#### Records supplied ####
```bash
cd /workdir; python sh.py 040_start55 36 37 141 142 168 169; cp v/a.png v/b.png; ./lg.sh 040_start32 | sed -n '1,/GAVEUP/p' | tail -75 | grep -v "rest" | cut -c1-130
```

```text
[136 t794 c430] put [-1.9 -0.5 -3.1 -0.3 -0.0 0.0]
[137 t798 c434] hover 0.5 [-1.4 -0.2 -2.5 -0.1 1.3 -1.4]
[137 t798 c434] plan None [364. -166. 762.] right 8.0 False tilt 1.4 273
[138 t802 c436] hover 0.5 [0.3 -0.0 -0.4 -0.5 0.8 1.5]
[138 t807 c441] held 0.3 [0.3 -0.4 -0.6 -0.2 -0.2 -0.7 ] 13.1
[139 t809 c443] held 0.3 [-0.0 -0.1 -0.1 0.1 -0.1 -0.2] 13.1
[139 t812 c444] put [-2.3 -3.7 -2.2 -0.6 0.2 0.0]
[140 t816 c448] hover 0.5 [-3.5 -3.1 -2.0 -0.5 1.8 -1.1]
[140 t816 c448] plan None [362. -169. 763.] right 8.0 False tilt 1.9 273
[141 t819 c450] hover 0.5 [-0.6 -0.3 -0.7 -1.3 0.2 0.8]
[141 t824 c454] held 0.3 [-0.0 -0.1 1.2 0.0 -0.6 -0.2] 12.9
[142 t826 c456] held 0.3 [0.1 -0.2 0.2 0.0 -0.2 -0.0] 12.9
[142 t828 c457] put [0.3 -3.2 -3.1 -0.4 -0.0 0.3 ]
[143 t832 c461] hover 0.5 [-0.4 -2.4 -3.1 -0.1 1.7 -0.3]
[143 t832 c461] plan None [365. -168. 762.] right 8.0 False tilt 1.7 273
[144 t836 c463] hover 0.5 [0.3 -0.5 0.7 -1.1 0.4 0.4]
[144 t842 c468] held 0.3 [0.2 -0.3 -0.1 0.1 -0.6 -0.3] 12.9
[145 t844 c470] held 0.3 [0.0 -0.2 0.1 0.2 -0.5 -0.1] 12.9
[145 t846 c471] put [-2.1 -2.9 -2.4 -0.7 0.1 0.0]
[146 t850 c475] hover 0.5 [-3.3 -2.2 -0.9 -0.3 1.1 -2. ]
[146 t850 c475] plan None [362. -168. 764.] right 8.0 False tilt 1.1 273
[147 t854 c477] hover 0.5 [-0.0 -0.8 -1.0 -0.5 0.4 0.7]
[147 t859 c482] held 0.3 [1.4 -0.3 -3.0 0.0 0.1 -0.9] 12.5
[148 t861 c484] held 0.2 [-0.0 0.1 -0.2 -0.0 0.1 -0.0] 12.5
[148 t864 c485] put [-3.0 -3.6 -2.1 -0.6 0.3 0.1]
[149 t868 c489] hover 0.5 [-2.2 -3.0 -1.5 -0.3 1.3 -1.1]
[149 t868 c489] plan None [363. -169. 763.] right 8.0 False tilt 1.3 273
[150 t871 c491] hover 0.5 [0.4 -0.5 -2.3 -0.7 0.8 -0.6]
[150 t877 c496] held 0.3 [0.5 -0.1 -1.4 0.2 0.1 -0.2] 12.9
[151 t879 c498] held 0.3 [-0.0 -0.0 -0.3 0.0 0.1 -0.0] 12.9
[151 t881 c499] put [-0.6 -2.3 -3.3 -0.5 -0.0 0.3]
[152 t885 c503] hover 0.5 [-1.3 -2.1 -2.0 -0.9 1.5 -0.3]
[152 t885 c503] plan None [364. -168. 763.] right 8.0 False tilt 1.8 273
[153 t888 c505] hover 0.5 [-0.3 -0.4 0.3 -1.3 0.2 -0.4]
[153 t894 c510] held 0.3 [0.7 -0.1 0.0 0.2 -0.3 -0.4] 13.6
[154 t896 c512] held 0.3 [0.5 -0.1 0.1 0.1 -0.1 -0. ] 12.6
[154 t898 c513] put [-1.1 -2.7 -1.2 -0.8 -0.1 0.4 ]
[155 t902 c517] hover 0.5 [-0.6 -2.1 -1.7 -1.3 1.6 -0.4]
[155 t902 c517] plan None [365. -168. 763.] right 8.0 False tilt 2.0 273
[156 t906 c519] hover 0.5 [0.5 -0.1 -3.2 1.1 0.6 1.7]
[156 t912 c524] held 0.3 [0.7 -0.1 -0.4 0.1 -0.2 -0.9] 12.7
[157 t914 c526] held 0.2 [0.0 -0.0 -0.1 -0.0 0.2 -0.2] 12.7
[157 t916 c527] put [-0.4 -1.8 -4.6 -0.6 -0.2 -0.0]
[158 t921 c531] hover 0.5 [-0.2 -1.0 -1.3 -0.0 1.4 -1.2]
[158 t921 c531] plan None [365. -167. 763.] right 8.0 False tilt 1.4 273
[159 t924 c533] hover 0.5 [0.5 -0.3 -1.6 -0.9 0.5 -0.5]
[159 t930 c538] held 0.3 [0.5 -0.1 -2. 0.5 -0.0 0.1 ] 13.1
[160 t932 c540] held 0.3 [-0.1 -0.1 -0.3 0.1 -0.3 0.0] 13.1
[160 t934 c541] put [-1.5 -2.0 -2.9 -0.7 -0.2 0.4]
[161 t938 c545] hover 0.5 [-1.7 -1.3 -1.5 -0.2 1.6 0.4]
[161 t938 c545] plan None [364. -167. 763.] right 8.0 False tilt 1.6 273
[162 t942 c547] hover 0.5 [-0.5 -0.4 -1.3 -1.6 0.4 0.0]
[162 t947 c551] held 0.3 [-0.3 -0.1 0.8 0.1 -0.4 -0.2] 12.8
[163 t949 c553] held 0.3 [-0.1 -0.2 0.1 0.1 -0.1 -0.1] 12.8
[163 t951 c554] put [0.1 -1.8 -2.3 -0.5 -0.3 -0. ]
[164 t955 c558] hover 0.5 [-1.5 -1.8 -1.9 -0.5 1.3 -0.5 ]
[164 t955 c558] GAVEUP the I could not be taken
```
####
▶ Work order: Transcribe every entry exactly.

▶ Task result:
```bash
cd /workdir; python sh.py 040_start55 36 37 141 142 168 169; cp v/a.png v/b.png; ./lg.sh 040_start32 | sed -n '1,/GAVEUP/p' | tail -75 | grep -v "rest" | cut -c1-130
```

```text
[136 t794 c430] put [-1.9 -0.5 -3.1 -0.3 -0.0 0.0]
[137 t798 c434] hover 0.5 [-1.4 -0.2 -2.5 -0.1 1.3 -1.4]
[137 t798 c434] plan None [364. -166. 762.] right 8.0 False tilt 1.4 273
[138 t802 c436] hover 0.5 [0.3 -0.0 -0.4 -0.5 0.8 1.5]
[138 t807 c441] held 0.3 [0.3 -0.4 -0.6 -0.2 -0.2 -0.7 ] 13.1
[139 t809 c443] held 0.3 [-0.0 -0.1 -0.1 0.1 -0.1 -0.2] 13.1
[139 t812 c444] put [-2.3 -3.7 -2.2 -0.6 0.2 0.0]
[140 t816 c448] hover 0.5 [-3.5 -3.1 -2.0 -0.5 1.8 -1.1]
[140 t816 c448] plan None [362. -169. 763.] right 8.0 False tilt 1.9 273
[141 t819 c450] hover 0.5 [-0.6 -0.3 -0.7 -1.3 0.2 0.8]
[141 t824 c454] held 0.3 [-0.0 -0.1 1.2 0.0 -0.6 -0.2] 12.9
[142 t826 c456] held 0.3 [0.1 -0.2 0.2 0.0 -0.2 -0.0] 12.9
[142 t828 c457] put [0.3 -3.2 -3.1 -0.4 -0.0 0.3 ]
[143 t832 c461] hover 0.5 [-0.4 -2.4 -3.1 -0.1 1.7 -0.3]
[143 t832 c461] plan None [365. -168. 762.] right 8.0 False tilt 1.7 273
[144 t836 c463] hover 0.5 [0.3 -0.5 0.7 -1.1 0.4 0.4]
[144 t842 c468] held 0.3 [0.2 -0.3 -0.1 0.1 -0.6 -0.3] 12.9
[145 t844 c470] held 0.3 [0.0 -0.2 0.1 0.2 -0.5 -0.1] 12.9
[145 t846 c471] put [-2.1 -2.9 -2.4 -0.7 0.1 0.0]
[146 t850 c475] hover 0.5 [-3.3 -2.2 -0.9 -0.3 1.1 -2. ]
[146 t850 c475] plan None [362. -168. 764.] right 8.0 False tilt 1.1 273
[147 t854 c477] hover 0.5 [-0.0 -0.8 -1.0 -0.5 0.4 0.7]
[147 t859 c482] held 0.3 [1.4 -0.3 -3.0 0.0 0.1 -0.9] 12.5
[148 t861 c484] held 0.2 [-0.0 0.1 -0.2 -0.0 0.1 -0.0] 12.5
[148 t864 c485] put [-3.0 -3.6 -2.1 -0.6 0.3 0.1]
[149 t868 c489] hover 0.5 [-2.2 -3.0 -1.5 -0.3 1.3 -1.1]
[149 t868 c489] plan None [363. -169. 763.] right 8.0 False tilt 1.3 273
[150 t871 c491] hover 0.5 [0.4 -0.5 -2.3 -0.7 0.8 -0.6]
[150 t877 c496] held 0.3 [0.5 -0.1 -1.4 0.2 0.1 -0.2] 12.9
[151 t879 c498] held 0.3 [-0.0 -0.0 -0.3 0.0 0.1 -0.0] 12.9
[151 t881 c499] put [-0.6 -2.3 -3.3 -0.5 -0.0 0.3]
[152 t885 c503] hover 0.5 [-1.3 -2.1 -2.0 -0.9 1.5 -0.3]
[152 t885 c503] plan None [364. -168. 763.] right 8.0 False tilt 1.8 273
[153 t888 c505] hover 0.5 [-0.3 -0.4 0.3 -1.3 0.2 -0.4]
[153 t894 c510] held 0.3 [0.7 -0.1 0.0 0.2 -0.3 -0.4] 13.6
[154 t896 c512] held 0.3 [0.5 -0.1 0.1 0.1 -0.1 -0. ] 12.6
[154 t898 c513] put [-1.1 -2.7 -1.2 -0.8 -0.1 0.4 ]
[155 t902 c517] hover 0.5 [-0.6 -2.1 -1.7 -1.3 1.6 -0.4]
[155 t902 c517] plan None [365. -168. 763.] right 8.0 False tilt 2.0 273
[156 t906 c519] hover 0.5 [0.5 -0.1 -3.2 1.1 0.6 1.7]
[156 t912 c524] held 0.3 [0.7 -0.1 -0.4 0.1 -0.2 -0.9] 12.7
[157 t914 c526] held 0.2 [0.0 -0.0 -0.1 -0.0 0.2 -0.2] 12.7
[157 t916 c527] put [-0.4 -1.8 -4.6 -0.6 -0.2 -0.0]
[158 t921 c531] hover 0.5 [-0.2 -1.0 -1.3 -0.0 1.4 -1.2]
[158 t921 c531] plan None [365. -167. 763.] right 8.0 False tilt 1.4 273
[159 t924 c533] hover 0.5 [0.5 -0.3 -1.6 -0.9 0.5 -0.5]
[159 t930 c538] held 0.3 [0.5 -0.1 -2. 0.5 -0.0 0.1 ] 13.1
[160 t932 c540] held 0.3 [-0.1 -0.1 -0.3 0.1 -0.3 0.0] 13.1
[160 t934 c541] put [-1.5 -2.0 -2.9 -0.7 -0.2 0.4]
[161 t938 c545] hover 0.5 [-1.7 -1.3 -1.5 -0.2 1.6 0.4]
[161 t938 c545] plan None [364. -167. 763.] right 8.0 False tilt 1.6 273
[162 t942 c547] hover 0.5 [-0.5 -0.4 -1.3 -1.6 0.4 0.0]
[162 t947 c551] held 0.3 [-0.3 -0.1 0.8 0.1 -0.4 -0.2] 12.8
[163 t949 c553] held 0.3 [-0.1 -0.2 0.1 0.1 -0.1 -0.1] 12.8
[163 t951 c554] put [0.1 -1.8 -2.3 -0.5 -0.3 -0. ]
[164 t955 c558] hover 0.5 [-1.5 -1.8 -1.9 -0.5 1.3 -0.5 ]
[164 t955 c558] GAVEUP the I could not be taken
```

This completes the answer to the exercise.